In family businesses, disputes may arise concerning access to company information. Owners who work day-to-day in the business typically have unfettered access to this information, while passive shareholders may feel they are “in the dark” as to the company’s decision-making and performance. Passive shareholders depend on the “insider” owners to provide them with full and accurate information and may become suspicious of the insider owners when the information provided is delayed or incomplete. For their part, the active owners may believe that information requests from other owners are a burden or a distraction to the company’s operation. So, what documents are corporate shareholders entitled to review?

In the absence of a specific provision in the company’s by-laws, the company’s and shareholders’ rights and responsibilities are typically provided by statute. For example, in Massachusetts, General Laws Chapter 156D, § 16.01 – 16.04 set forth the statutory requirement for corporate recordkeeping and shareholder access. Under Section 16.01(e) of that statute, a corporation must keep copies of its articles of organization, its by-laws, the minutes of all shareholders’ meetings for the past three years, all written communications to shareholders generally within the past three years, a list of the names and business addresses of its current directors and officers and its most recent annual report. Shareholders have the right to inspect and copy those records, without exception, with advance written notice.

Under Section 16.01(b), a corporation also must keep all minutes of meetings of its board of directors, a record of all actions taken by the shareholders or board of directors without a meeting, and a record of all actions taken by a committee of the board of directors in place of the board of directors on behalf of the corporation. A corporation also is required to keep “appropriate” accounting records and a record of its shareholders, organized by name and number and class of shares held.

A shareholder must meet a heightened standard in connection with a request to inspect records kept pursuant to Section 16.01(b). Specifically, a shareholder may receive such documents only if:

  1. his demand is made in good faith and for a proper purpose;
  2. he describes with reasonably particularity his purpose and the records he desires to inspect;
  3. the records are directly connected to his purpose; and
  4. the corporation shall not have determined in good faith that disclosure of the records sought would adversely affect the corporation in the conduct of its business . . .

Courts have held that determining the value of a shareholder’s interest in the company and investigating potential mismanagement by the corporate officers or directors are “proper purposes” for making a records request.

Courts will typically order the production of those financial records needed to determine the value of a shareholder’s shares, although perhaps with the production limited to high level financial statements, as opposed to granular data such as non-shareholder employee salaries and specific invoices supporting accounts payable and receivables. With respect to demands in support of claims of potential mismanagement, however, courts will impose a higher burden on the requesting shareholder, so as not to permit an expensive and intrusive fishing expedition designed solely to disrupt the business or to satisfy a shareholder’s idle curiosity.

The question then becomes: what does a shareholder need to show in support of a claim of mismanagement in order to receive the requested documents?
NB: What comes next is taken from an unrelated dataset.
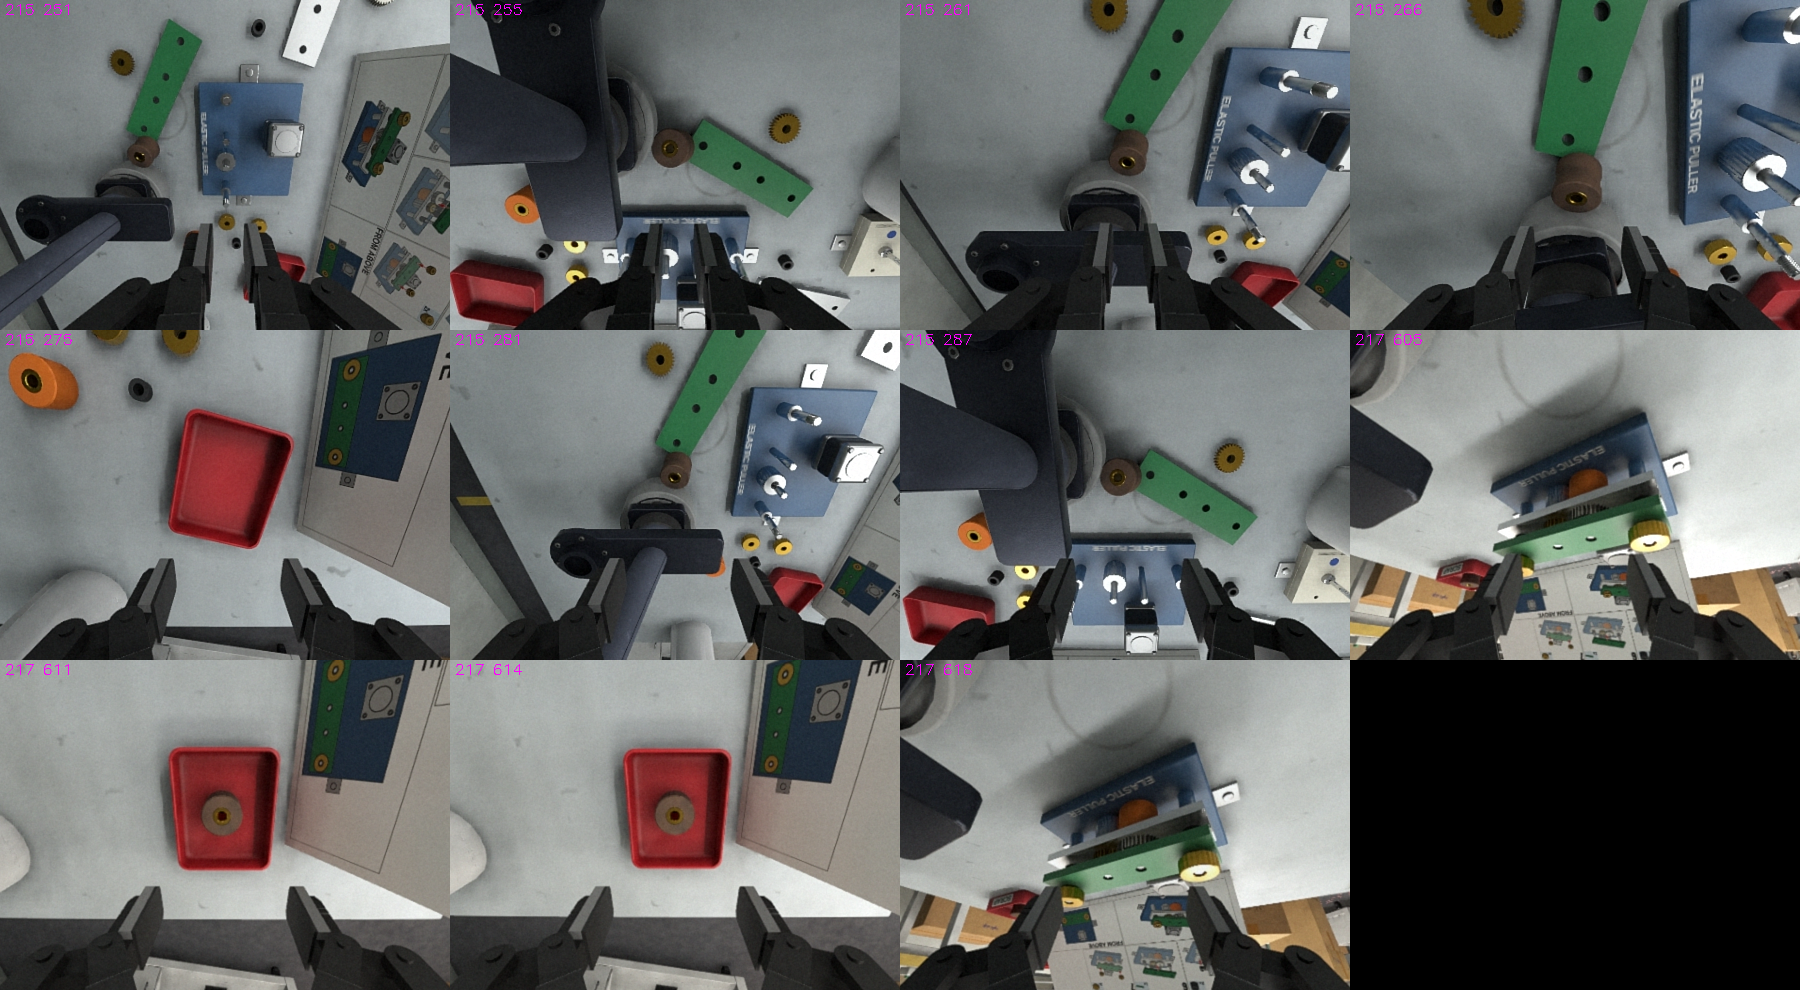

As one Massachusetts trial court judge recently wrote in the context of a shareholder’s request for records from a close corporation, “[a] reasonable articulation of suspected facts, not mere speculation, supporting an inference of possible mismanagement or wrongdoing should be enough.” See Bernstein v. Pritsker.

How this “reasonable articulation” will play in court will depend on the facts of each case. For example, in applying this standard in another recent case (Chitwood v. Vertex Pharmaceuticals, Inc.), the trial court judge rejected a shareholder’s request for company documents concerning an investigation by a special committee of the board into the stock trading activity of certain company officers or directors. In that case, the Court determined that the shareholder “offered no evidence at trial calling into question the independence of the Special Committee or the diligence of its efforts” in its investigation. This case is currently on appeal to the Supreme Judicial Court, with one of the issues being whether the trial court applied the proper standard in determining if there was “some evidence” to support a credible basis for inferring possible misconduct. Regardless of the outcome of the Chitwood case on appeal, it remains clear that if a shareholder is claiming a need for records to investigate misconduct, he should spell out in as much detail as possible the precise documents he seeks and the particular purpose for which he seeks each category of documents.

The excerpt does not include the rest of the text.